A 15-year-old female patient is being followed up for neurofibromatosis type 1. Cranial MR examination was taken for control purposes.
In cranial MRI, a pathological signal with a diameter of 5-6 mm is observed at the globus pallidus level. The signal area is observed as a slight central hypointense signal showing slight peripheral hyperintensity in T1 images, and as a hyperintense signal in T2 and FLAIR images.
Neurofibromatosis type 1 (NF1), also known as Von Recklinghausen’s disease, is a multisystem neurocutaneous disorder. It is the most common neurocutaneous disorder. NF1 is an autosomal dominant disorder. Half of all cases are spontaneous mutations. The diagnosis is made based on clinical manifestations.

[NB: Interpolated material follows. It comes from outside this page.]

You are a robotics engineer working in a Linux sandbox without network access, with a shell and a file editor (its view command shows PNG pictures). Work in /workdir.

Its estimated incidence is 1/3500 live births Diagnosis requires the presence of 2 or more major criteria: 6 or more café au lait spots, axillary or inguinal freckling, 2 or more cutaneous neurofibromas, 1 plexiform neurofibroma, characteristic bony lesions (thinning of long bone cortex with or without pseudarthrosis, sphenoid wing hypoplasia), an optic glioma, 2 or more iris Lisch nodules, or a first-degree relative with NF1 . Focal abnormal signal intensities (FASI) on brain MRI occur commonly in patients with NF1. FASI is present in varies from 43 to 93% of pediatric patients with NF1. 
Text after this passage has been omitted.